Another Shock To The System

As Johnson cashes in, many of his fellow Britons are facing the latest Brexit shock.

Amid supply lines compromised by the departure from the European Union’s single market, UK inflation remained at 8.7% in May despite a fall in energy prices. With the cost of food up 16.5%, the “core inflation” rate reached 6.5% — its highest point since 1991.

On June 22, six days after Johnson’s dietary intervention, the Bank of England raised the base interest rate by a half point to 5%, returning to the level of 2008. That in turn spiked the average two-year fixed mortgage rate to 6.23%, the highest since November and the economic meltdown of the short-lived Truss Government.

Even before that increase, UK homeowners were paying hundreds to thousands of pounds more per year than Europeans for new mortgages. For those with existing mortgages, the prospect is that they can no longer afford to pay an increase of hundreds of pounds per month.
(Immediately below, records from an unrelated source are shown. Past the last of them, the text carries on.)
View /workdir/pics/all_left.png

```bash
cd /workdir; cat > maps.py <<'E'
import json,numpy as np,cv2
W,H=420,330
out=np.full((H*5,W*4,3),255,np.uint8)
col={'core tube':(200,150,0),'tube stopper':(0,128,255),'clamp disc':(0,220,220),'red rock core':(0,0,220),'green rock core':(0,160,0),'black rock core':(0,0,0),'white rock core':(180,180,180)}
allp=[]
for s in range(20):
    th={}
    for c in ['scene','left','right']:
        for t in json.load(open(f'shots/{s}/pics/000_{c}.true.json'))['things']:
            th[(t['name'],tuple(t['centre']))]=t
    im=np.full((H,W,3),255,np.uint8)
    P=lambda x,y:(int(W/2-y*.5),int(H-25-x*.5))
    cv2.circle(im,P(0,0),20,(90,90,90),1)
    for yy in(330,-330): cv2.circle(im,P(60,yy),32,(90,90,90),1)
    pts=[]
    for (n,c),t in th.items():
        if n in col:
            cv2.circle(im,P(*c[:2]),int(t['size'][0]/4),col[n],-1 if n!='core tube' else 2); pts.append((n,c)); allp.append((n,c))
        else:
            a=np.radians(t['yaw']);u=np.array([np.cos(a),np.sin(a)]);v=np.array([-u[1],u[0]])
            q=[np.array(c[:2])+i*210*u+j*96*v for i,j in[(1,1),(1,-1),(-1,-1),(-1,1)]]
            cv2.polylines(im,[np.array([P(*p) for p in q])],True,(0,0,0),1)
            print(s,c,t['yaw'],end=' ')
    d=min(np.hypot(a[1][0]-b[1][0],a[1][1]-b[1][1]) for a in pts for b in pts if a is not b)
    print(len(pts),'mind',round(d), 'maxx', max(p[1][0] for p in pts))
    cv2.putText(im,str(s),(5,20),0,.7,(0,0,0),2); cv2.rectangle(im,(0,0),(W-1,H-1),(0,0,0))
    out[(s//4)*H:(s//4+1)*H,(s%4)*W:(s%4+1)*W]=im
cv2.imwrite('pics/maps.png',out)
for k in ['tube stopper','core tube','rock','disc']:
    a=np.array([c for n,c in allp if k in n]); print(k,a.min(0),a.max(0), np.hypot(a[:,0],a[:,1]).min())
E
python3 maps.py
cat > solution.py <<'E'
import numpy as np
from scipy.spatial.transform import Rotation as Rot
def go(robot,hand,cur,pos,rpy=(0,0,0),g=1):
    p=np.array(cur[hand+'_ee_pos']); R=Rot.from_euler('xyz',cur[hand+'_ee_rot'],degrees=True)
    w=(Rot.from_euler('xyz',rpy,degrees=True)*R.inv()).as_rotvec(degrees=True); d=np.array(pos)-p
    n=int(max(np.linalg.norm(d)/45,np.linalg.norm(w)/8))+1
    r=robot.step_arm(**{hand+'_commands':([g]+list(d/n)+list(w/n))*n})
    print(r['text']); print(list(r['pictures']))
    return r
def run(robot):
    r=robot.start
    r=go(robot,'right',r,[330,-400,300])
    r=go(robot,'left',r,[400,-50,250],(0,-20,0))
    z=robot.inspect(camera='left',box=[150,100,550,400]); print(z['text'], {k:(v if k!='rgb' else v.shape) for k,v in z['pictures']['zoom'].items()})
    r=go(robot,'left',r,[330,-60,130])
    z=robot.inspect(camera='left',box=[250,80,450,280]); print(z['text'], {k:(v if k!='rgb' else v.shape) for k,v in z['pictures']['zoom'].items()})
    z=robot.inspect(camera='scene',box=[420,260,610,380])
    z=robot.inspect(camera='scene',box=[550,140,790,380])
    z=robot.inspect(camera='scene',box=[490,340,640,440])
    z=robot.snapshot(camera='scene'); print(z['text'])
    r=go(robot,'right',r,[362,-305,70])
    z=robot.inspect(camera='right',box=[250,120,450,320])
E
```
Prime Minister Rishi Sunak, with a family worth more than £500 million, claimed sympathy for homeowners but said the Government’s focus was to “remain steadfast in its course” to curb inflation.

Scribbling Rather Than Acting

The proportion of Britons wanting to rejoin the EU is now 58.2%, compared to 47% in early 2021. Just over half think it is unlikely that the UK will return to the bloc, but that figure is down from 62% two years ago. And for the first time, those who were optimistic about the EU’s prospects (41%) exceeded those who were pessimistic (36%).

But “Get Brexit Done” is as stubborn as it is damaging. While only 18% of Leave voters from 2016 believe the suicide dive has been a success, 61% think all will be well in the end.

Only 29% accept that departure from the EU has had a negative economic impact. And 70% of that minority console themselves that the experiment could have worked, with 48% blaming politicians for not trying.

So the safest political course, if far from the economically wise one, is to choose the stagnation and erosion of Brexit limbo. Indeed, with 72% of 2016 Leavers saying they want to stop discussing their not-so-Golden Age, why say anything at all?

Instead, be like Boris. Knock out a self-important paragraph and collect your reward, offsetting any rise in the mortgage that you and Carrie may — or may not — have to pay.

“Let me have men about me that are fat,” said Julius Caesar, shortly before his assassination. “Yond Cassius has a lean and hungry look.”